Please Stop Yelling and Can Someone Pass the Mashed Potatoes (APN Commentary by Maxxe Albert-Deitch, December 2 2024)

Maxxe Albert-Deitch is Americans for Peace Now's Strategic Communications Coordinator. Prior to joining APN, she worked as a historian, focusing on research and projects engaging in ethnohistory, archaeology, and conflict transformation in Israel and Palestine. She earned a Master’s degree in History from the College of William and Mary.

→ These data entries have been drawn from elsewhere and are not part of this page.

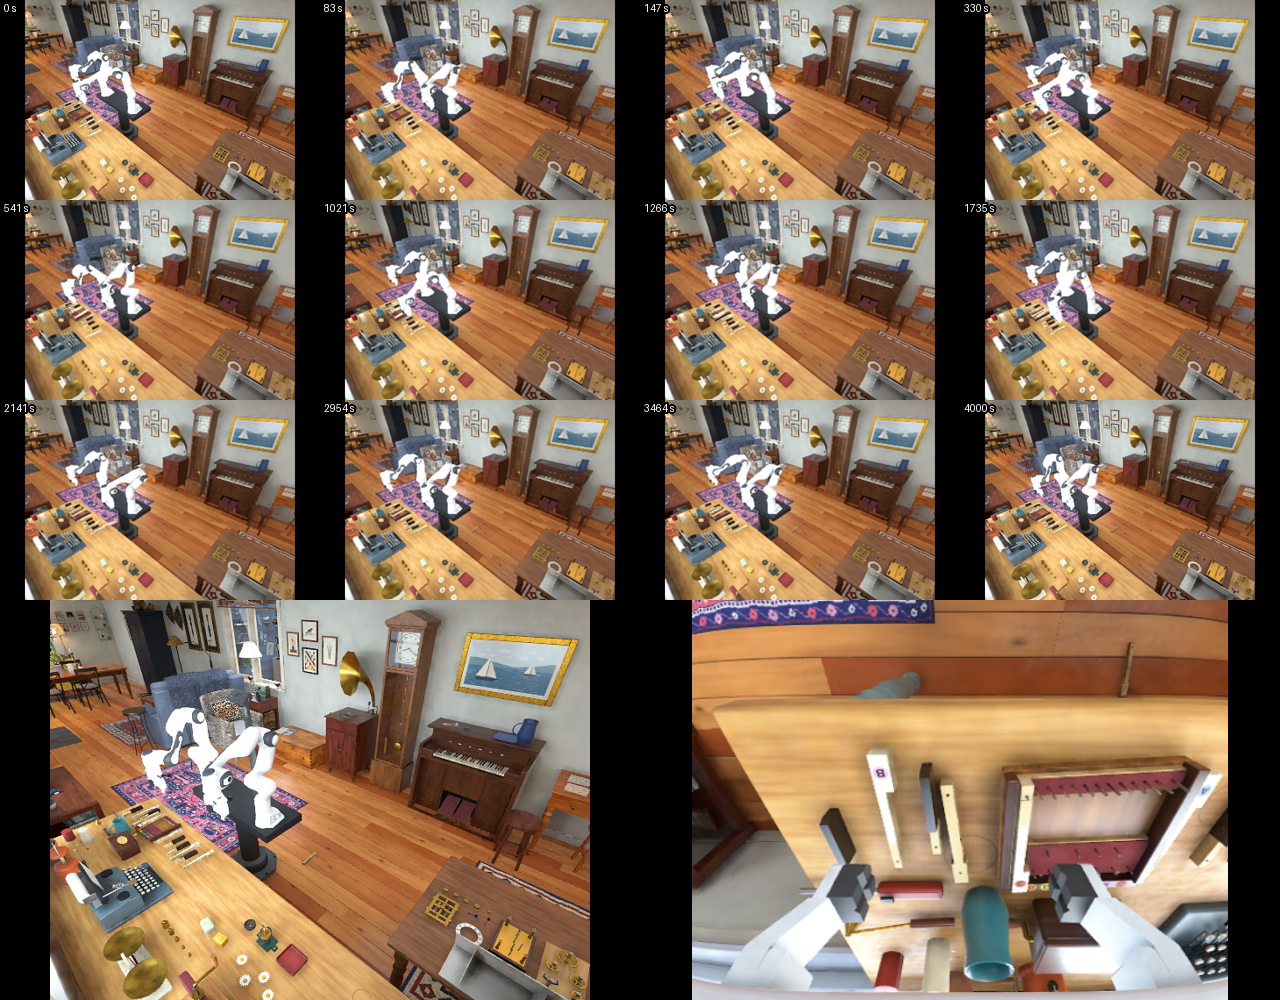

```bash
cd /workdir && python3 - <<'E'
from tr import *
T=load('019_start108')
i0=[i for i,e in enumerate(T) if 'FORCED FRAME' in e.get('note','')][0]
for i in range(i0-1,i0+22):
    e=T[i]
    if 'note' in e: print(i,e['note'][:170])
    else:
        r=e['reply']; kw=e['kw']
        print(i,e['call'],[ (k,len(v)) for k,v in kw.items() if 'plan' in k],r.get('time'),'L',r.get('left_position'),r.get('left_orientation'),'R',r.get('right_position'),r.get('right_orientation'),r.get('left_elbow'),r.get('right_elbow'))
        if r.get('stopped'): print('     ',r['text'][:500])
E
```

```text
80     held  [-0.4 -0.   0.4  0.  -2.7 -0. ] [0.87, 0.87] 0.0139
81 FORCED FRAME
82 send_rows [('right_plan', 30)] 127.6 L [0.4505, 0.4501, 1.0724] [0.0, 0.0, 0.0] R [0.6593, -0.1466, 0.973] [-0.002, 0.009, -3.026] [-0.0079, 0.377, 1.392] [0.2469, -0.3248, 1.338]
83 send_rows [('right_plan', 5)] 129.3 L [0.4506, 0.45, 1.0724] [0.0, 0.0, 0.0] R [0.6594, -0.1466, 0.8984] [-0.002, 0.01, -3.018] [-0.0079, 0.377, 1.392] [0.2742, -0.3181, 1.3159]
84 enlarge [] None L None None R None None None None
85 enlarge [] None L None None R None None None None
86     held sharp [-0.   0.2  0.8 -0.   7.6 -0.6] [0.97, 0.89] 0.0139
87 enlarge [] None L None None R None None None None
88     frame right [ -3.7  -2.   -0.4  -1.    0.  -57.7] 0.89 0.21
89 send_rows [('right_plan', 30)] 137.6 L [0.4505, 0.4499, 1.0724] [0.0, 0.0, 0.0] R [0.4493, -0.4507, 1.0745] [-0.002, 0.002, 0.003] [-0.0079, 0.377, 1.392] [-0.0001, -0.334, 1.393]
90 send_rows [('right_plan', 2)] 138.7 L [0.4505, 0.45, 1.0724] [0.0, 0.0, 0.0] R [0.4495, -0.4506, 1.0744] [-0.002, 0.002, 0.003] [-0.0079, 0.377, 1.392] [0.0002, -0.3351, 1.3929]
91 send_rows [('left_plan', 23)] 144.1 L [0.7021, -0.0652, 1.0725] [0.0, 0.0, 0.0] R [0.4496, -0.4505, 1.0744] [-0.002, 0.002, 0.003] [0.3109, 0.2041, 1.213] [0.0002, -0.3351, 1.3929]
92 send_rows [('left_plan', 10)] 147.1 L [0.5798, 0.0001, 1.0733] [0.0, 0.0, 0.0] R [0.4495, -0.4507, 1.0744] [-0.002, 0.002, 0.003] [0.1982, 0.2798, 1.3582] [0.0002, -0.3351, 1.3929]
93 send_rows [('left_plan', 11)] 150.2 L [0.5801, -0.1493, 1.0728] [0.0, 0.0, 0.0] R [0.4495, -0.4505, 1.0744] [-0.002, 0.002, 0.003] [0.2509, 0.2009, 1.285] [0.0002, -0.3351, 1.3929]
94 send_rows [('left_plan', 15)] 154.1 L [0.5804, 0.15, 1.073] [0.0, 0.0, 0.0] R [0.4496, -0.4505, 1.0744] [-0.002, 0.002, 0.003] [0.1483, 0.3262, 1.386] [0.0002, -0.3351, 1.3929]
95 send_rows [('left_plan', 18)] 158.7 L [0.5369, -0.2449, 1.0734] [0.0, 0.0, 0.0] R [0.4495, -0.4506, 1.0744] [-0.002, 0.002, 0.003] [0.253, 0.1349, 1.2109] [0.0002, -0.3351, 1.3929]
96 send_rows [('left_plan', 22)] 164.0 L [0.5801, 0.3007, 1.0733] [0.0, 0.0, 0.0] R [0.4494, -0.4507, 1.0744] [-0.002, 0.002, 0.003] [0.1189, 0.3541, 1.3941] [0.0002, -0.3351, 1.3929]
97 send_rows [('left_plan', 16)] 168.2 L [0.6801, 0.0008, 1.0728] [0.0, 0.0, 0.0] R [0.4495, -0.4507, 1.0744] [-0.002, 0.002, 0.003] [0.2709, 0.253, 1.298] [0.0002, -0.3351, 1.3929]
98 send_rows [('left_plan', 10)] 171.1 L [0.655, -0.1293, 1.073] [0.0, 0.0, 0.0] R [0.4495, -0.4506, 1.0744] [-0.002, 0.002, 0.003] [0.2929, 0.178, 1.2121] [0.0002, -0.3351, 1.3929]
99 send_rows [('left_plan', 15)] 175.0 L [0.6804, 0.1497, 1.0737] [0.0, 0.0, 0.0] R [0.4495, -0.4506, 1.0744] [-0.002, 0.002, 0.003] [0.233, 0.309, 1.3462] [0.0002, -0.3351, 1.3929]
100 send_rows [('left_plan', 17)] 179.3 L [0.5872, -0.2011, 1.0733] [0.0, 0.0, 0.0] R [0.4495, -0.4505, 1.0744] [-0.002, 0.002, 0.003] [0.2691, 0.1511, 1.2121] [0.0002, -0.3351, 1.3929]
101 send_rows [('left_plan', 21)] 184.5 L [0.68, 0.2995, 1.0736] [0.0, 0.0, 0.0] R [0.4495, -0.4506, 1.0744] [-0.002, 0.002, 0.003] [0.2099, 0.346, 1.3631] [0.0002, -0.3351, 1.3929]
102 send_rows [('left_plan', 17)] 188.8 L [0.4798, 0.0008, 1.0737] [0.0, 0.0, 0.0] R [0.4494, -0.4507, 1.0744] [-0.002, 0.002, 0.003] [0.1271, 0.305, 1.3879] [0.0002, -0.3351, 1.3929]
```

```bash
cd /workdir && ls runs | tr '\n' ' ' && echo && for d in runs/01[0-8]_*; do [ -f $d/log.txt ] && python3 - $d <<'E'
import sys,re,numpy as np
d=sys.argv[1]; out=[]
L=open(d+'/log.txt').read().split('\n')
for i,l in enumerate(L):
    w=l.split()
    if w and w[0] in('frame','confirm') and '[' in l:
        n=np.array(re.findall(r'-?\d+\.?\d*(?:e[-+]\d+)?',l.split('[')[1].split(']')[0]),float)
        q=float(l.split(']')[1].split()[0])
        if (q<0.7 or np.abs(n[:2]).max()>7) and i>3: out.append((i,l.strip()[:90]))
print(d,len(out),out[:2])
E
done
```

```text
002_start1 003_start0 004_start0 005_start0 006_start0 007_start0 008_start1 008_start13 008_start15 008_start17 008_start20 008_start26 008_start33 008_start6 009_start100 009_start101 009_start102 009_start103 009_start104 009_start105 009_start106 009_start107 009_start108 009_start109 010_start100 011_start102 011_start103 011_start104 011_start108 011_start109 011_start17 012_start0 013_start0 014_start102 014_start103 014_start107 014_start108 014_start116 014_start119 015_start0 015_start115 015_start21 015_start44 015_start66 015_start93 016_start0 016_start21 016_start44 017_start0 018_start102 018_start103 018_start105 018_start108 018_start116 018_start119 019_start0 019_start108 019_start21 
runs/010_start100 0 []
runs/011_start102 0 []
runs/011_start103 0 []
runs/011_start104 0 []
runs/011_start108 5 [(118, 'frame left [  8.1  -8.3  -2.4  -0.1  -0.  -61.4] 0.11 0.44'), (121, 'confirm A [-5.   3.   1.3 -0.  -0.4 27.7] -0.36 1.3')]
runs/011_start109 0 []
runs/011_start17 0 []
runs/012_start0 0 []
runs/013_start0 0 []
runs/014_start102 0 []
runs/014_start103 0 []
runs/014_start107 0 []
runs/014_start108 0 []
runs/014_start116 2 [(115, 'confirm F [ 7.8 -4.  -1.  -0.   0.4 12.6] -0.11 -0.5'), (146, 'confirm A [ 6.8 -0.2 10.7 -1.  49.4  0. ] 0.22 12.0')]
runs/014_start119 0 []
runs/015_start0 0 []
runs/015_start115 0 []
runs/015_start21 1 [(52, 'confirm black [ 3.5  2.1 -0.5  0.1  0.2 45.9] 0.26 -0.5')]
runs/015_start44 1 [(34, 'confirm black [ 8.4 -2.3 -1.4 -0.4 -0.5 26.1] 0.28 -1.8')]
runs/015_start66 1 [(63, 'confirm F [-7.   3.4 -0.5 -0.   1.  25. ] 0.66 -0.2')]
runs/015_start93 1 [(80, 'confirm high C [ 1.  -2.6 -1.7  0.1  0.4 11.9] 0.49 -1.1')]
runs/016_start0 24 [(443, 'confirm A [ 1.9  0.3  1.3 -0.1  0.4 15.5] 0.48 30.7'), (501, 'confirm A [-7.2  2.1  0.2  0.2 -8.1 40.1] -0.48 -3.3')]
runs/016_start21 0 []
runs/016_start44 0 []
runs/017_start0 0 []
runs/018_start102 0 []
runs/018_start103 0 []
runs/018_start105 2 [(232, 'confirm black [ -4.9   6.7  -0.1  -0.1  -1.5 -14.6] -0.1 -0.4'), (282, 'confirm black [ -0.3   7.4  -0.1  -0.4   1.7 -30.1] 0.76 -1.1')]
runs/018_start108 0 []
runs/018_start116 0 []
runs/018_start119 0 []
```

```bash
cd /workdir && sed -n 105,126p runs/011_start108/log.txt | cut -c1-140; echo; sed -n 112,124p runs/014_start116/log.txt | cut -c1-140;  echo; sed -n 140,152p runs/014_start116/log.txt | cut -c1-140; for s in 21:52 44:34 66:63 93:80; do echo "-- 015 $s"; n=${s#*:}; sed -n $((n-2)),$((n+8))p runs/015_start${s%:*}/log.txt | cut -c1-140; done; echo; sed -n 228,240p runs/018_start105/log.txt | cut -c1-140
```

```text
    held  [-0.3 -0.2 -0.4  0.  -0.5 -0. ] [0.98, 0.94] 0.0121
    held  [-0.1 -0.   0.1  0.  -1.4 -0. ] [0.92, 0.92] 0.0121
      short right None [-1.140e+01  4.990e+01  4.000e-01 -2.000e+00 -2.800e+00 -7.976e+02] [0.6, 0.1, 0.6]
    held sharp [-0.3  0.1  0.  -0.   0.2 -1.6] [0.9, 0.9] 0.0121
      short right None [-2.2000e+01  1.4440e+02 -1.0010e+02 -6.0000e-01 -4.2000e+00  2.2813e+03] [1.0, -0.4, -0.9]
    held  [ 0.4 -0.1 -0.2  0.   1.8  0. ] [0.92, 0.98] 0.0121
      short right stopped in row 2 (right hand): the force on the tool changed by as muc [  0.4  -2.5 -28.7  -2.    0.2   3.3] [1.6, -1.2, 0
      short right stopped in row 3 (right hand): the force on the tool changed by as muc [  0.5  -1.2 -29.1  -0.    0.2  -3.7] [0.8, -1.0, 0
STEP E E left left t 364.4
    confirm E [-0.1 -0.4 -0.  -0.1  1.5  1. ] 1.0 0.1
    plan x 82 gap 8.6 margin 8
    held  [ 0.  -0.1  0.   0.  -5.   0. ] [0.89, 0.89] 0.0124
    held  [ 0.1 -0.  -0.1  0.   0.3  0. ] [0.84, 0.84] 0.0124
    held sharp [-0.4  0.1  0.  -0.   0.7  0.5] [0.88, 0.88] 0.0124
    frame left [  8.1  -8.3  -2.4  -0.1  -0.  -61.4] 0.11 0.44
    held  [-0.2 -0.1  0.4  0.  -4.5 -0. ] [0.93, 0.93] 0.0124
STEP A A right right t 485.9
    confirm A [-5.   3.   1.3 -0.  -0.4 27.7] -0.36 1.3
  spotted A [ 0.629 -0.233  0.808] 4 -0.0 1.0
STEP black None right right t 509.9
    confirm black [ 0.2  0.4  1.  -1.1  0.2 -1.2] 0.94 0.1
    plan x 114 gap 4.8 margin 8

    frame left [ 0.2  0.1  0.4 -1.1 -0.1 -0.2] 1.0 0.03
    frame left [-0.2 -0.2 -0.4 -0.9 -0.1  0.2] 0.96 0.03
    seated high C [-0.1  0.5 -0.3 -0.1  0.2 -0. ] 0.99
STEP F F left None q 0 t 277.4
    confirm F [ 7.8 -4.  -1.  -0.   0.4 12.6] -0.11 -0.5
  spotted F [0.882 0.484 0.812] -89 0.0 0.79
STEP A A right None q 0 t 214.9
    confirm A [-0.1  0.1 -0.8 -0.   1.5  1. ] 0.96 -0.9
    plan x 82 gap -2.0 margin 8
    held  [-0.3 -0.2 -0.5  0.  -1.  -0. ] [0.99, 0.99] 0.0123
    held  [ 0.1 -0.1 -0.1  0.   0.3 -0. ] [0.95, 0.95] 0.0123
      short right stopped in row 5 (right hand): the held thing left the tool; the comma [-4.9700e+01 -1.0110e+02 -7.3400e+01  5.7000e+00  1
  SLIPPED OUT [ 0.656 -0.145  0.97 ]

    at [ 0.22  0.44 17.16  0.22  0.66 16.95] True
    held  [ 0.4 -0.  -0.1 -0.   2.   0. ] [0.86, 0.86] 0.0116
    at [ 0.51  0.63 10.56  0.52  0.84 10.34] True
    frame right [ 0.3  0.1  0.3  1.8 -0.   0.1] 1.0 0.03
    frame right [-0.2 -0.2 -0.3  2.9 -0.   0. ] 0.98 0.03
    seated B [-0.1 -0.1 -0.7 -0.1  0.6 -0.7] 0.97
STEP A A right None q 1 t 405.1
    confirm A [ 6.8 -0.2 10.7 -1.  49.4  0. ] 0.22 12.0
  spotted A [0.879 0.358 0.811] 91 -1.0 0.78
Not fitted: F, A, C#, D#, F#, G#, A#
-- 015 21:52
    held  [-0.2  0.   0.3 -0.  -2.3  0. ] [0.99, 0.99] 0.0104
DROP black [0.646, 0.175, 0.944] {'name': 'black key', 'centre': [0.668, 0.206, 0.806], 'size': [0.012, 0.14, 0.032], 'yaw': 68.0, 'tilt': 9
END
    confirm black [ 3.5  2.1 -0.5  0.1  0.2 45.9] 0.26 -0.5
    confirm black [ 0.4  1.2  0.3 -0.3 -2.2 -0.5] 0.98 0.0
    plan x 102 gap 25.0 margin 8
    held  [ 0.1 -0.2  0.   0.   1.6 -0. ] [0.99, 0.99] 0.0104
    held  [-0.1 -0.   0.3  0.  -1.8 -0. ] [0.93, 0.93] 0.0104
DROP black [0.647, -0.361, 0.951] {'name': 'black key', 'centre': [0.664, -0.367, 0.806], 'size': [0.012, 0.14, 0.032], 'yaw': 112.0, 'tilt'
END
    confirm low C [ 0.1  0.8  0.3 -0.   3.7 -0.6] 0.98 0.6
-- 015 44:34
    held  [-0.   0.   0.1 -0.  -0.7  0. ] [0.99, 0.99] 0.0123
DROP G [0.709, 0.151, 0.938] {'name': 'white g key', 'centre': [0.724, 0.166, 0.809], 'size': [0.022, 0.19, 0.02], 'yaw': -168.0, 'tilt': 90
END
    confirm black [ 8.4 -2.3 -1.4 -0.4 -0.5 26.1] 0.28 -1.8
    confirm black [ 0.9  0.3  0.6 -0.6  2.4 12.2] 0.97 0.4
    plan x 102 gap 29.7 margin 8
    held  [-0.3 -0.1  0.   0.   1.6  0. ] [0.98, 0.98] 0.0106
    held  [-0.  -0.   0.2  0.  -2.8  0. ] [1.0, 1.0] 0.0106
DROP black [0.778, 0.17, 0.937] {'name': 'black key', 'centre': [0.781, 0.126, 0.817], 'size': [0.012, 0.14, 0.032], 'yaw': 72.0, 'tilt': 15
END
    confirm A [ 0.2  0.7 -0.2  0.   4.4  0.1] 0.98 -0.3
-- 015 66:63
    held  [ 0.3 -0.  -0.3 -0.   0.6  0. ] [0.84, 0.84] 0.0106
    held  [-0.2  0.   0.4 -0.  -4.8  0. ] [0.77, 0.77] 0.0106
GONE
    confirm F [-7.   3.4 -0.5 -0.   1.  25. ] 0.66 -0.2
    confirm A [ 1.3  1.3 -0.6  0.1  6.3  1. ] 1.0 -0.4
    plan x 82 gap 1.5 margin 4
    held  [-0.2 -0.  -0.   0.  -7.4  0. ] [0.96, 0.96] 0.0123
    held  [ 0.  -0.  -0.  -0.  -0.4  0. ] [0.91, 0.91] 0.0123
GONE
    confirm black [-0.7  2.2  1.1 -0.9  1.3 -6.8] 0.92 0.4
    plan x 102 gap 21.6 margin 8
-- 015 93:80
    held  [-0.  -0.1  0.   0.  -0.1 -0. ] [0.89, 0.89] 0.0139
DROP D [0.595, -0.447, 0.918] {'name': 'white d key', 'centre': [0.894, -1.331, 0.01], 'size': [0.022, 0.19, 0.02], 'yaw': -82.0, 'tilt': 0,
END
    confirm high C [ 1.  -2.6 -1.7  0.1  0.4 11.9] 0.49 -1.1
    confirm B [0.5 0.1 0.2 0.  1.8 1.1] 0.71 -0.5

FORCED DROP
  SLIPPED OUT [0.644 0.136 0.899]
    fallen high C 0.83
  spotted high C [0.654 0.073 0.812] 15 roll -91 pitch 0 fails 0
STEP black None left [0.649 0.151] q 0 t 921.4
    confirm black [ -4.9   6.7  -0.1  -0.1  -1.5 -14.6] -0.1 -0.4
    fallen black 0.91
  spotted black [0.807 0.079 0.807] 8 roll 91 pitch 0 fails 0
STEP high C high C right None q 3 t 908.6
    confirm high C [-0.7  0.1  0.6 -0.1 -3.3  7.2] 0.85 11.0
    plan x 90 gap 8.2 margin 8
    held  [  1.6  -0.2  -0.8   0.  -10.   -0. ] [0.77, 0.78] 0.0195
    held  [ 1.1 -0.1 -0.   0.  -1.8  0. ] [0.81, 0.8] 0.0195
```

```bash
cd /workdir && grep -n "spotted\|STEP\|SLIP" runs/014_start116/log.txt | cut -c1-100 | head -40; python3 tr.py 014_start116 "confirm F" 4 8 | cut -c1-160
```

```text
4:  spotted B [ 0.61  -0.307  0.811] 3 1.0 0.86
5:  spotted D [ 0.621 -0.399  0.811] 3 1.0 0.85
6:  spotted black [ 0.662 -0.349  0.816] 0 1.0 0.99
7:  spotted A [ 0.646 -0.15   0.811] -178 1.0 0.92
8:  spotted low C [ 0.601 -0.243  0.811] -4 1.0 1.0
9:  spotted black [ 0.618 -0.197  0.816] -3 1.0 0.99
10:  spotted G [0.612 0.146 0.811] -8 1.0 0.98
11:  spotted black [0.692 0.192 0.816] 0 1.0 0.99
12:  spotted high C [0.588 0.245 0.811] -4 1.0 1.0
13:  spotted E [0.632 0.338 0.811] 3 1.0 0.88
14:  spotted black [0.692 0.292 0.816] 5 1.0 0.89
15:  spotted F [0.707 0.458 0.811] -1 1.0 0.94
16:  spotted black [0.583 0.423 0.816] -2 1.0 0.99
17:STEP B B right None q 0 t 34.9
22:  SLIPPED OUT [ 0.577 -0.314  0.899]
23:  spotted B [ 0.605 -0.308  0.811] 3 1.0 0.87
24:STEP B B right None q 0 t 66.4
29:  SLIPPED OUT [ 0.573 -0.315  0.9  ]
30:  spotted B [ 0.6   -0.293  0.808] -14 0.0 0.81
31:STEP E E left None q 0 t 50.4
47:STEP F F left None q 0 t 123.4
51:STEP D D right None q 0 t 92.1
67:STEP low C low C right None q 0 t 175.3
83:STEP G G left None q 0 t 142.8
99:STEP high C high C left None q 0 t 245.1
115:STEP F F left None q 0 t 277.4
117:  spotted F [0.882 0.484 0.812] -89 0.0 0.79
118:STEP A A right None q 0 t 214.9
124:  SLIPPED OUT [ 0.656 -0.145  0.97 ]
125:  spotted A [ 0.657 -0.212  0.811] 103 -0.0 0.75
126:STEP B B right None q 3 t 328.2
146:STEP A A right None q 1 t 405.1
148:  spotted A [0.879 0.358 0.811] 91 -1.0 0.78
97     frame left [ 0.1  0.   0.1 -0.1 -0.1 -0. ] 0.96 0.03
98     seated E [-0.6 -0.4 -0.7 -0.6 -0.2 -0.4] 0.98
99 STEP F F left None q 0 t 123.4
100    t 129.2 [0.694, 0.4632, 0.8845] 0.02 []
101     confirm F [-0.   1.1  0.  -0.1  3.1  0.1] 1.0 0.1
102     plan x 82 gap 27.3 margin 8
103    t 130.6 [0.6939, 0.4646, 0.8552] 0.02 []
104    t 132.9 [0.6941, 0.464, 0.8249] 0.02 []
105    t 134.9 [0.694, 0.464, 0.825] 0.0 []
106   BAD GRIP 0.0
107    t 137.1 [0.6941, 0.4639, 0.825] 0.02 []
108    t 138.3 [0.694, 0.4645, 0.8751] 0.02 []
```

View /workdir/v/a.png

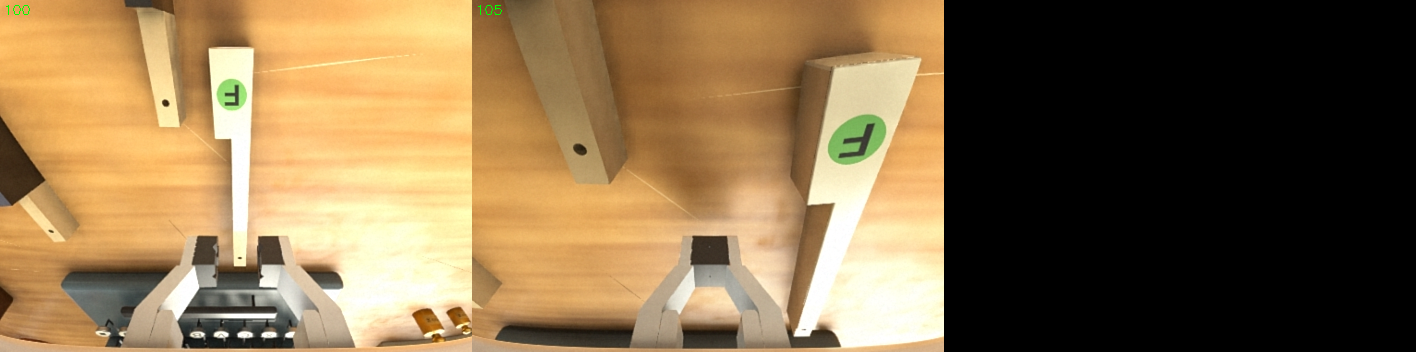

I took over PeaceCast, the APN podcast, back in April of this year. The conversations I’ve had with guests are as varied as the powerful work that they do– which is to say, very. But the common through-line that has popped up in nearly every interview is that authors and activists have never seen their work spotlit to this degree before. Books that were published 20 years ago are back on Middle Eastern Studies syllabi. Journalists anticipating quiet book releases or PhD dissertations find themselves rewriting chapters and adding afterwords, suddenly forced to be the first representatives of a whole generation on a global stage.

It’s bigger than PeaceCast, obviously. Israel and Palestine have been catapulted into social consciousness over the past 14 months. Words like “occupation” and “intifada” jumped into common parlance. Israel and Palestine stopped being a fringe issue, or a topic that only drifted into American politics every once in a while— it is now a central issue in Congress. College campuses are divided, leaving students and faculty and administrators in a many-sided standoff. Families are split– older generations who grew up with the fresh memory of the Holocaust and casual antisemitism and the narrative that Israel would forever be the only safe place for Jews in the world versus younger generations whose social media feeds are dominated by the news of bombs landing in Gaza City with little to no context of the years of conflict that set the stage for the violence that’s taken place over the past year.

In some ways, I’m glad to see the surge in presence, if not popularity, of Israel and Palestine in modern media. Like many American Jews, I grew up in an extremely progressive household– my family were (and remain) mainstays at the big virtue-signaling events. We spent weekends at Pride Parades, Mitzvah Days, protests for immigrant rights. But we didn’t talk about Palestine. We stayed aware of what was happening in Israel and on its borders, but we didn’t use words like “settlement” or “occupier.” I specialized in the topic academically as both an undergrad and grad student but struggled to explain my research to my friends and peers. The language to do so existed, but was so hyper-specific and rarefied that I had to provide a glossary every time I tried to talk about it.

I no longer have that problem– and neither do the students coming up through the same system that I did. The Occupation is front and center. Watermelon emojis and Palestinian flags and keffiyehs dot the lines of Instagram bios and protest flags alike. Maybe if this conversation had been so prevalent when I was younger, it wouldn’t have taken me so long to figure out my own feelings and politics around Israel as an American Jew. Maybe it wouldn’t have felt so taboo.

Or maybe it would have been worse.

When I speak with our college-aged interns, they talk about the despair they feel when they try to bring their peers together, to explain the nuance of the intricately complicated situations in the Middle East. Too often, people who are still in the process of figuring out where they stand are terrified to ask questions or speak up– scared that the response to ignorance is blame, shame, or vitriol. People who might be willing to listen are shoved aside in favor of the echo chamber. Speaking up in support of a two-state solution or a shared Jerusalem (or both, as we do here at APN) is enough to get one booted from pro-Palestine and pro-Israel groups alike.

And despite the Israel-Palestine coverage dominating modern media, it doesn’t seem to be much of a dialogue. It feels like a nightmare of a Thanksgiving table (you know, where various relatives with opposing views on politics, religion, or whatever else spend the night screaming at each other without once communicating anything other than that the other people at the table must all be wrong). Everyone is upset, and no one can hear reason over the din.

I’m not sure how we back ourselves out of this mess and return to productive conversation. Certainly, we can’t put the genie back in the bottle– I wished for a more accessible way to talk about Israel and Palestine, and I’ve gotten… well, the accessibility part, if not the rational discussion. But maybe the advice we need to hear is the same as what gets many families through their contentious holiday gatherings each year: Take a breath. Listen to what’s coming out of someone else’s mouth. You don’t have to agree with it, but you do have to listen– otherwise, there’s no way forward without all the dishes piling up and someone crying in the kitchen.